The optimal body position for maximizing cornering traction on a mountain bike is a low and centered position. This allows for better weight distribution and control over the bike, resulting in increased traction and better handling in corners.

## 3. Can adjusting the rider's body position improve cornering traction on a mountain bike?

Yes, adjusting the rider's body position can greatly improve cornering traction on a mountain bike. By consciously maintaining a low and centered body position, riders can increase their control and weight distribution, resulting in better traction and handling in corners.

## 4. How does the terrain affect the rider's body position and cornering traction on a mountain bike?

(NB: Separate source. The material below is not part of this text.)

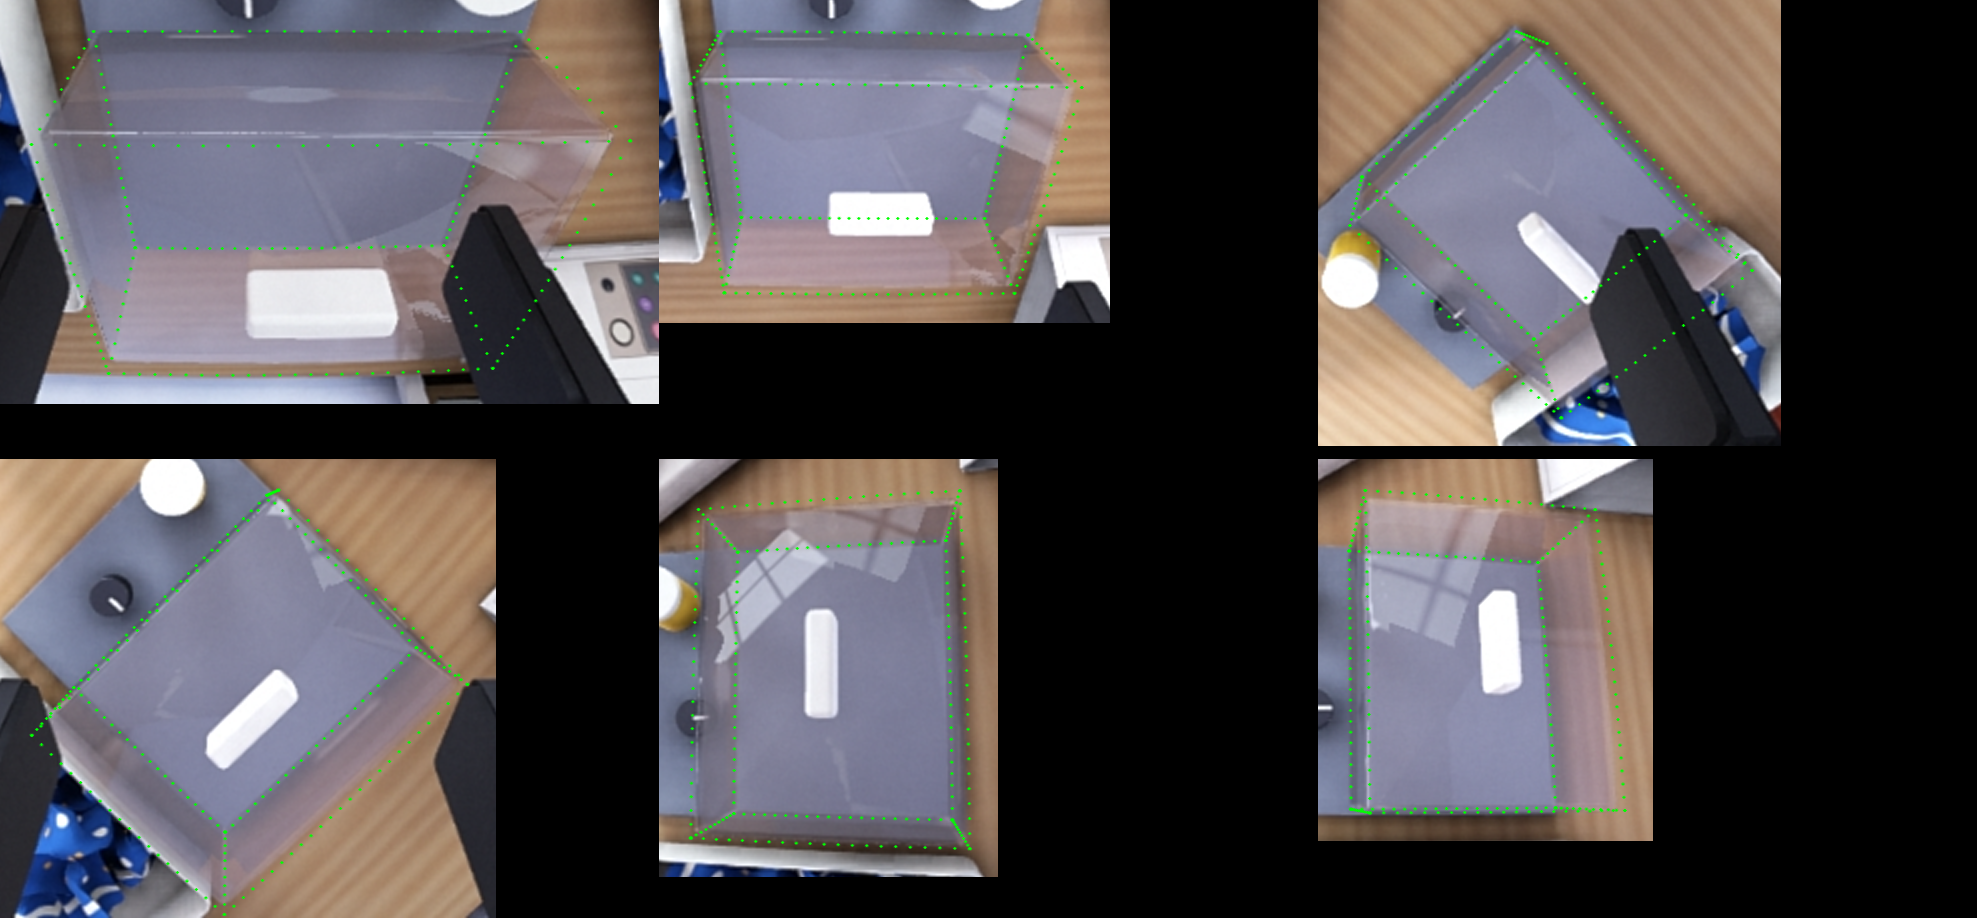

The terrain can greatly affect the rider's body position and cornering traction on a mountain bike. In rough or technical terrain, a low and centered body position is crucial for maintaining control and maximizing traction. On smoother terrain, riders may be able to adjust their body position for more speed and fluidity in corners.

## 5. Are there any other factors besides body position that can affect cornering traction on a mountain bike?

Yes, there are other factors that can affect cornering traction on a mountain bike. These include tire pressure, tire tread, suspension settings, and overall bike setup. It's important for riders to find the right balance between these factors to achieve optimal cornering traction.